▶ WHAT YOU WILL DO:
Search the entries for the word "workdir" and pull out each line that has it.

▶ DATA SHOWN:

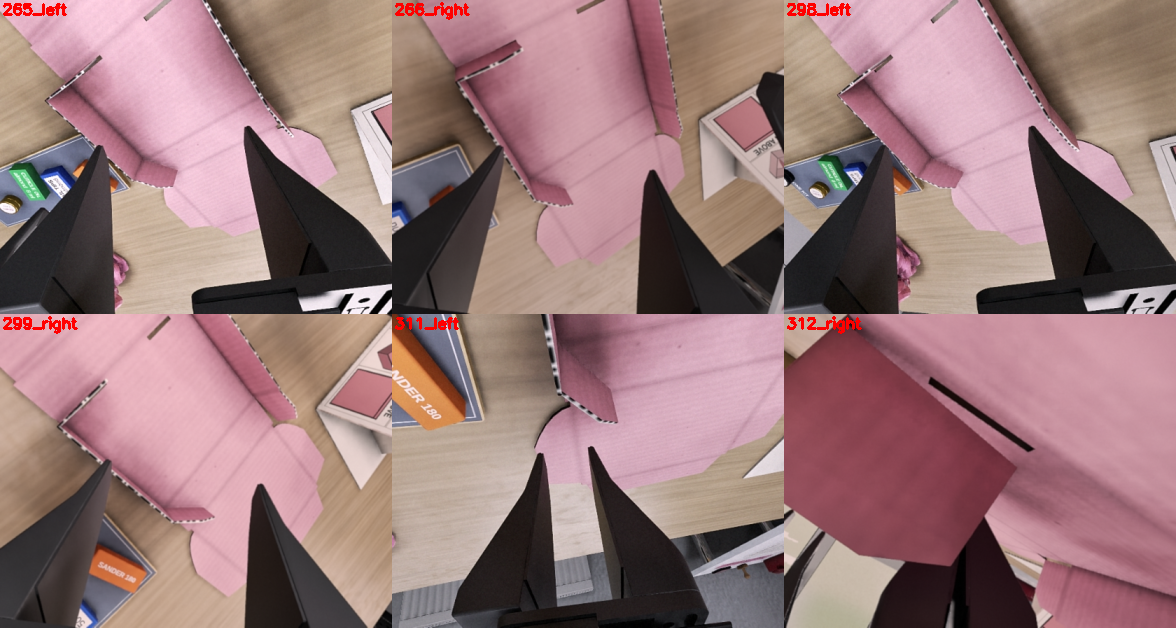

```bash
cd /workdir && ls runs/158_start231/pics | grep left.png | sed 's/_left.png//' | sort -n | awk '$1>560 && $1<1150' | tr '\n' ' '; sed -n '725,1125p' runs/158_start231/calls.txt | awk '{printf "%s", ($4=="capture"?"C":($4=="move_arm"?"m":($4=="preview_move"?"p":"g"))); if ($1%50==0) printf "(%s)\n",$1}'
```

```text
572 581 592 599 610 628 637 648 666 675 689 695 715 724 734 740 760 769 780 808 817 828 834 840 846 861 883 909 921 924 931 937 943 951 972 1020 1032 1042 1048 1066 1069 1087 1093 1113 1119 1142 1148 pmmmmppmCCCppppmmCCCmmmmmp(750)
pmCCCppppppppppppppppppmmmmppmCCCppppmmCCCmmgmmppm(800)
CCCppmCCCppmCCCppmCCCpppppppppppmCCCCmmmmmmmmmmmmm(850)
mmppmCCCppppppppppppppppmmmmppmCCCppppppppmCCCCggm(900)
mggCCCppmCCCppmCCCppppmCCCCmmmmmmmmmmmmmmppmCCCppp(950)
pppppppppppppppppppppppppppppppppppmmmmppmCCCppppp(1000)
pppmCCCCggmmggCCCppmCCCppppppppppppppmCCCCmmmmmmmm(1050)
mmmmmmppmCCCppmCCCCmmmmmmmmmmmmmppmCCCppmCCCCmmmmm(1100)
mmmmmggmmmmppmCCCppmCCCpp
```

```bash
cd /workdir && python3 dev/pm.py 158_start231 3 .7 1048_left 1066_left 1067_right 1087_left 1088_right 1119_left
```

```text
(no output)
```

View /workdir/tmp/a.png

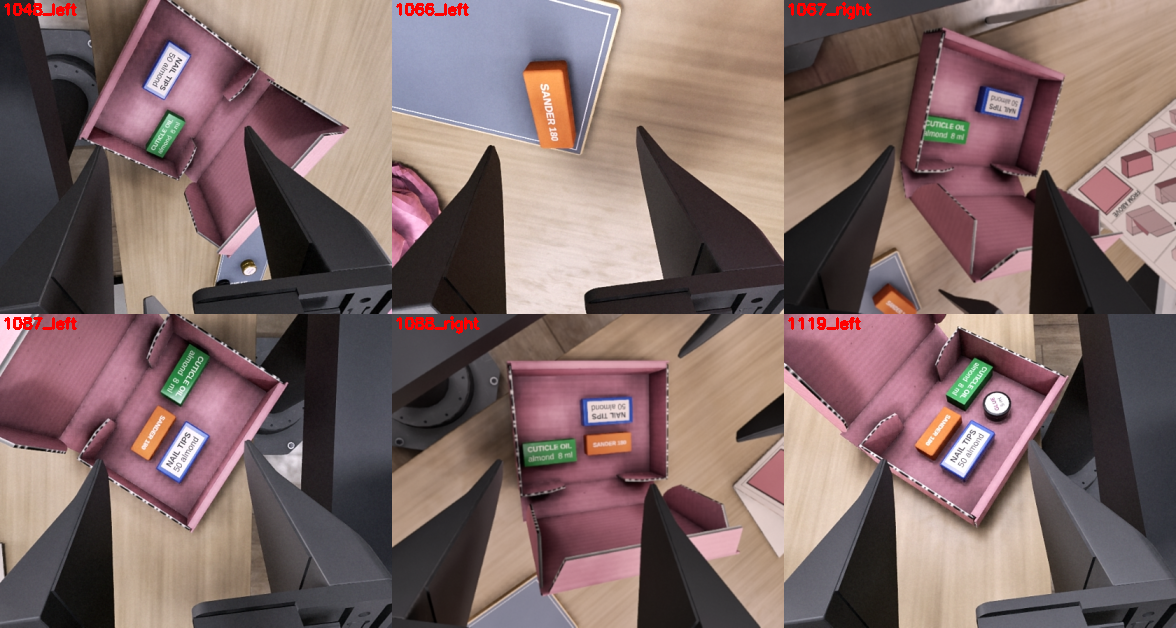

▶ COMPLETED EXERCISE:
cd /workdir && ls runs/158_start231/pics | grep left.png | sed 's/_left.png//' | sort -n | awk '$1>560 && $1<1150' | tr '\n' ' '; sed -n '725,1125p' runs/158_start231/calls.txt | awk '{printf "%s", ($4=="capture"?"C":($4=="move_arm"?"m":($4=="preview_move"?"p":"g"))); if ($1%50==0) printf "(%s)\n",$1}'
cd /workdir && python3 dev/pm.py 158_start231 3 .7 1048_left 1066_left 1067_right 1087_left 1088_right 1119_left
View /workdir/tmp/a.png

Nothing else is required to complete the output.